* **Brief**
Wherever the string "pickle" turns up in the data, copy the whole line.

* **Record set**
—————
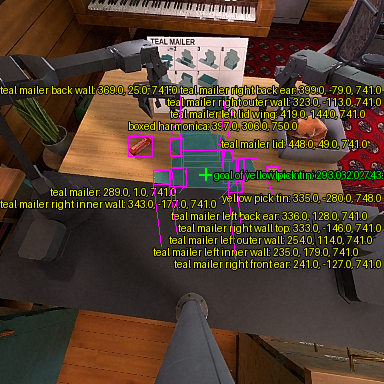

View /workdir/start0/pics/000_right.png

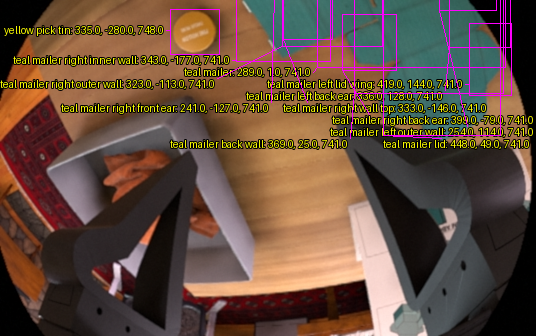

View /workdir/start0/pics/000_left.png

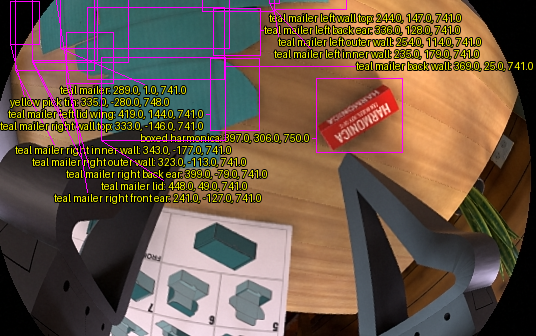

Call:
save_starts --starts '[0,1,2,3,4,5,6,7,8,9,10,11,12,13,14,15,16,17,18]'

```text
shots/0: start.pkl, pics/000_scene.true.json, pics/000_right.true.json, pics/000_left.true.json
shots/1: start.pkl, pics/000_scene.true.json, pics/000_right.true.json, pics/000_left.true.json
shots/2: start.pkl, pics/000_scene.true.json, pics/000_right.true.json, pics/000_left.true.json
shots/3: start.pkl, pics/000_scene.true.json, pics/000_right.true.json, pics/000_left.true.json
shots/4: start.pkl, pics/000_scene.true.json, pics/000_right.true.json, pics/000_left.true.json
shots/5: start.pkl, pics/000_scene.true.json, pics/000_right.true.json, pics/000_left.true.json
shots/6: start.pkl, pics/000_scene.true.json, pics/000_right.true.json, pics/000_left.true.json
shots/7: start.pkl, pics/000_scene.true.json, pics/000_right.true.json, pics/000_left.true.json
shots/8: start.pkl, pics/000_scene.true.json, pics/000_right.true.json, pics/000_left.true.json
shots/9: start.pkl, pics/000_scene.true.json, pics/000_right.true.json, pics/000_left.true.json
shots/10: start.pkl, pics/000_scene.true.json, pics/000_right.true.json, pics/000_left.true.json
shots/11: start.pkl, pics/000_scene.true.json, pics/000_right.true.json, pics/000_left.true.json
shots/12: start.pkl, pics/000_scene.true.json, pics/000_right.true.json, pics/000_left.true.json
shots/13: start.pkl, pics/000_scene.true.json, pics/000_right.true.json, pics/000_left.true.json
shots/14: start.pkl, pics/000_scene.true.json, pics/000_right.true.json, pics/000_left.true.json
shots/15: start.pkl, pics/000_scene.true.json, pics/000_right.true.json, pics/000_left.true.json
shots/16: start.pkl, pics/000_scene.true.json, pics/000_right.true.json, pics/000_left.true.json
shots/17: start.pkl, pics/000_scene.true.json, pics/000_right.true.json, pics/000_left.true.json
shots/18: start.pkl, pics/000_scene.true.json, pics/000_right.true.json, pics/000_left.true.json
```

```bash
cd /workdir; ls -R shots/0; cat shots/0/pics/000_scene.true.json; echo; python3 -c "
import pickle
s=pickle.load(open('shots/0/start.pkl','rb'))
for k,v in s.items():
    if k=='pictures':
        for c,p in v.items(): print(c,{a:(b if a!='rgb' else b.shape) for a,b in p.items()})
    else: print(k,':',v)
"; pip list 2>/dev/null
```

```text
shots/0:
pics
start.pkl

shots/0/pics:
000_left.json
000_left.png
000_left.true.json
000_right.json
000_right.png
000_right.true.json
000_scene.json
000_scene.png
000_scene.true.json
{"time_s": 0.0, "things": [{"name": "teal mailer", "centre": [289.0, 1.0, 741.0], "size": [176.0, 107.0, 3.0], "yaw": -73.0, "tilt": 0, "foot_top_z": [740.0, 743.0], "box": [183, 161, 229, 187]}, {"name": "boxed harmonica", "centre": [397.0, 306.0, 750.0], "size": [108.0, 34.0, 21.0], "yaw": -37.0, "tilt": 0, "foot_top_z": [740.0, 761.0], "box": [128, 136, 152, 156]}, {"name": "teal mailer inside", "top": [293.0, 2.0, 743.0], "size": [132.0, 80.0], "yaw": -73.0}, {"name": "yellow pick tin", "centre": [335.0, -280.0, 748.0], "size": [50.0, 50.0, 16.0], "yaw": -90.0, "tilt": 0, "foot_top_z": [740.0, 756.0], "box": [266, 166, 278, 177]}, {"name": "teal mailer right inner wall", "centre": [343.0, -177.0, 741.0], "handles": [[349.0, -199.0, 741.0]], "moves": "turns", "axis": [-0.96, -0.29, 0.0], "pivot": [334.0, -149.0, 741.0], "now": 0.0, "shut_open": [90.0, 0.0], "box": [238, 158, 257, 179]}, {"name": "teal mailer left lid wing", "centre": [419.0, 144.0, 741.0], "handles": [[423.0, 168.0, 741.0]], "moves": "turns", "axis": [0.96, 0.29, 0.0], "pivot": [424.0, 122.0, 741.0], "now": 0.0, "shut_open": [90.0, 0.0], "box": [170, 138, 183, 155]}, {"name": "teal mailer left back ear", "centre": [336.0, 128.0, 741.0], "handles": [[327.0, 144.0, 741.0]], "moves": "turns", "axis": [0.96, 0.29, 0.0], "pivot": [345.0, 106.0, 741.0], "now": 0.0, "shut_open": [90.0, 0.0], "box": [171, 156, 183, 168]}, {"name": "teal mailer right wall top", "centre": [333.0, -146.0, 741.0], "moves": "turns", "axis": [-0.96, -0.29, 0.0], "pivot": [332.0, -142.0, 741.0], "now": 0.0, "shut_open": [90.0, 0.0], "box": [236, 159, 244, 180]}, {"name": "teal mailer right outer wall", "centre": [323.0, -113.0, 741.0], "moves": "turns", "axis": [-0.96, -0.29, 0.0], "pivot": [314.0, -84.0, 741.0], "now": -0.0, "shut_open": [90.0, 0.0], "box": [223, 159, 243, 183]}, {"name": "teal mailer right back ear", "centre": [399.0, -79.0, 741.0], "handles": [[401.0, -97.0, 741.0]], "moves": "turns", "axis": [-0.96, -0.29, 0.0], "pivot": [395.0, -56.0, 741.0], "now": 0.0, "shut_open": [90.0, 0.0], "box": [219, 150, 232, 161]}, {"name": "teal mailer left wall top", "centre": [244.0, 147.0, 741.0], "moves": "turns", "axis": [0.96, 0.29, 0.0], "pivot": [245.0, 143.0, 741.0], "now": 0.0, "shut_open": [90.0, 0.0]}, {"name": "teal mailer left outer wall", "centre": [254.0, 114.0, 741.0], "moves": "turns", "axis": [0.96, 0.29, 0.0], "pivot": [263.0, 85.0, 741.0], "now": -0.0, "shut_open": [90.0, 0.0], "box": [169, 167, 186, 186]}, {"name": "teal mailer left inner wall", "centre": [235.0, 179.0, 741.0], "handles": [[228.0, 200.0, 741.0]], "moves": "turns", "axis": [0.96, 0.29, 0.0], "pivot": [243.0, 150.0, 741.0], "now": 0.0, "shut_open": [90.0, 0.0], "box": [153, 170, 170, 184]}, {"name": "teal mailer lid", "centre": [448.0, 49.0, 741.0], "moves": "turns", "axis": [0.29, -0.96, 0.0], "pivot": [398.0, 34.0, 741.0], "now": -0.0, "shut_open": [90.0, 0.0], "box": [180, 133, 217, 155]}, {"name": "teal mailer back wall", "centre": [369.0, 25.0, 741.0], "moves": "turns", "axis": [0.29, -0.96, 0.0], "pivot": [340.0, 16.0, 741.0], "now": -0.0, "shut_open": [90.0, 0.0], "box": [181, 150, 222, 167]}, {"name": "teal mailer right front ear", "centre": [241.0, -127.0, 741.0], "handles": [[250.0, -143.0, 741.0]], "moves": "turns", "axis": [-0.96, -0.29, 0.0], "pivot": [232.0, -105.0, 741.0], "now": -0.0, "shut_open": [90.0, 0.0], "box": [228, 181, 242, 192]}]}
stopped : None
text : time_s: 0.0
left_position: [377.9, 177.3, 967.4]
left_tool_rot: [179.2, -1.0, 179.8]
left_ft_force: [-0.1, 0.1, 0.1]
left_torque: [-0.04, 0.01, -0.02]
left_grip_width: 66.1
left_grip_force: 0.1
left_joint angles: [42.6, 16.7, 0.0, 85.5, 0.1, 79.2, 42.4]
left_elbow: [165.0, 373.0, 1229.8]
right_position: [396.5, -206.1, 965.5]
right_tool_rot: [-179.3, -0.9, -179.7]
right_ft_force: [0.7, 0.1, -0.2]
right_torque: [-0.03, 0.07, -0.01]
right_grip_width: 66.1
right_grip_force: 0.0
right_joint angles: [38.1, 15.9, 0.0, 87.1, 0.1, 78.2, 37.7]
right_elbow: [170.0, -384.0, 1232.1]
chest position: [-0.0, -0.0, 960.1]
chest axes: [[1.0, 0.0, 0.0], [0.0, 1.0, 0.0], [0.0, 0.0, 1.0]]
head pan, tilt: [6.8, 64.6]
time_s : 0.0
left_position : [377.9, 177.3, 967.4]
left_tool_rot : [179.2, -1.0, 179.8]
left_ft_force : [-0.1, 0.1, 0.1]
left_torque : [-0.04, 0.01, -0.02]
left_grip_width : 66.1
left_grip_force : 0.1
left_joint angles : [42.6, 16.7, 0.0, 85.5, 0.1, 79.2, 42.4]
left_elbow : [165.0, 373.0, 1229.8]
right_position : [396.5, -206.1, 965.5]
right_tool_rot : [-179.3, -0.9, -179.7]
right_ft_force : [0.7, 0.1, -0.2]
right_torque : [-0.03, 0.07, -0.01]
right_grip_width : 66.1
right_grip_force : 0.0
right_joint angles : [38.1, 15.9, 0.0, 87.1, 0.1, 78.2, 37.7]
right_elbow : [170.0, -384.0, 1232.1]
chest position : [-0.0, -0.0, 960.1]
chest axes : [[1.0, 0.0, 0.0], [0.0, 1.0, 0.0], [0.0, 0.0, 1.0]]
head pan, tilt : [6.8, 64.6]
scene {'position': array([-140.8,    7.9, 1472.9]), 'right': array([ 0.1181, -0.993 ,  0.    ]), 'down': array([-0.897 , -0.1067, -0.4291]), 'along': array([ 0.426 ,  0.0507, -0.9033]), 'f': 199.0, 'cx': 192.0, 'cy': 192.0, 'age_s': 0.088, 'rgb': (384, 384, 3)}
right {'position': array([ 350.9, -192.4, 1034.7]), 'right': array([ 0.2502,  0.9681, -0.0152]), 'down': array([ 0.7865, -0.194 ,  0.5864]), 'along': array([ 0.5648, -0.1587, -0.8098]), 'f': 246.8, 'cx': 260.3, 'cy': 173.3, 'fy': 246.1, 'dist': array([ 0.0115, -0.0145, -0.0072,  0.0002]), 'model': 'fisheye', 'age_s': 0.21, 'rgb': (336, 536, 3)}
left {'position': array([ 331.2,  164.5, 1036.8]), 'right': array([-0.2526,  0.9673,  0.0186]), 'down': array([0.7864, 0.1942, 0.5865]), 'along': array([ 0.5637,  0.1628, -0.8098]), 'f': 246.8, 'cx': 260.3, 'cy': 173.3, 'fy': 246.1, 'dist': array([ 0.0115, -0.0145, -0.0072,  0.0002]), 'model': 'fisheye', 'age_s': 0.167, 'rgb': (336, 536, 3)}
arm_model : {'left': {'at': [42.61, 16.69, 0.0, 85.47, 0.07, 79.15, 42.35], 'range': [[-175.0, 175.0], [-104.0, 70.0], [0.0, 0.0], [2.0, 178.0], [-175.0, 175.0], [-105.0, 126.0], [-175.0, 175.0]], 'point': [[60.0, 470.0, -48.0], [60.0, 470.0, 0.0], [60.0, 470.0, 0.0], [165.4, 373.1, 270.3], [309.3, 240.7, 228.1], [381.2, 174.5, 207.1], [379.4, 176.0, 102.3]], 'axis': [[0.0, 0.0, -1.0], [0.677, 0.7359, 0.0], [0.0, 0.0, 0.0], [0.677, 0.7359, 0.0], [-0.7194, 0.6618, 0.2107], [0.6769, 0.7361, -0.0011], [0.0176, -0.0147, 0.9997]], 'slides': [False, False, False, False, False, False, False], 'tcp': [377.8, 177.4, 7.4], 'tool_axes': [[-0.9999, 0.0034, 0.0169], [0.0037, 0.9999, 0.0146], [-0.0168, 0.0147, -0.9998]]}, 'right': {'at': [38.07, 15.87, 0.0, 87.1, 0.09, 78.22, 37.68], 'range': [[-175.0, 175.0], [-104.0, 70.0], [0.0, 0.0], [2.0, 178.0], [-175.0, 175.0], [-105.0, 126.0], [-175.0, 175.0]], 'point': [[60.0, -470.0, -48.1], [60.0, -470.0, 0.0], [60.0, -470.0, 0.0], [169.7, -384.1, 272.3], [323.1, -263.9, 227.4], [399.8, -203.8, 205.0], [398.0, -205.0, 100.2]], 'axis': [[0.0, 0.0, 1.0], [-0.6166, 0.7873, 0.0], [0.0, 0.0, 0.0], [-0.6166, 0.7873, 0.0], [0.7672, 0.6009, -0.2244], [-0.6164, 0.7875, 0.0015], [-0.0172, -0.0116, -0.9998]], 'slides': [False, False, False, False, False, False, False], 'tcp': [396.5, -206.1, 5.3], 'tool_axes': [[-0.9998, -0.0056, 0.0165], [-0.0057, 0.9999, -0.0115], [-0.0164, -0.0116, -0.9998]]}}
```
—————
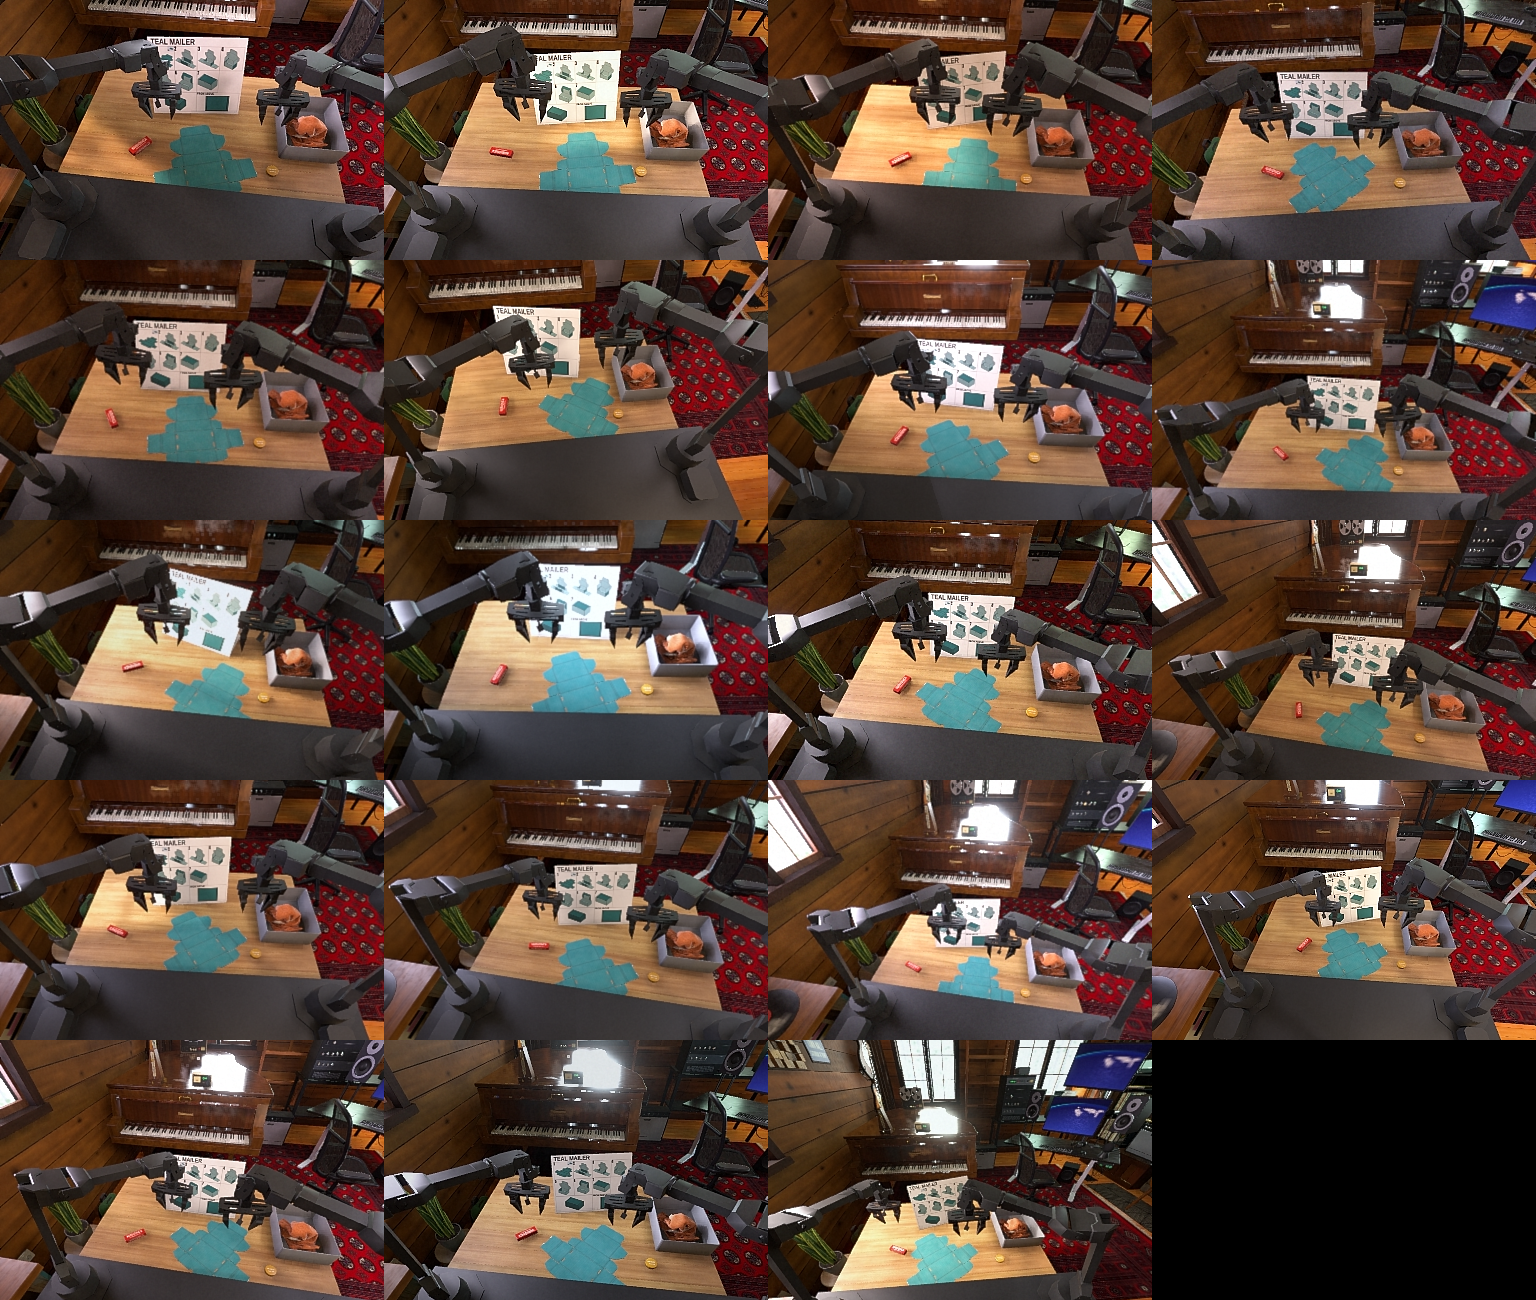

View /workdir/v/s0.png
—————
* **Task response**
import pickle
s=pickle.load(open('shots/0/start.pkl','rb'))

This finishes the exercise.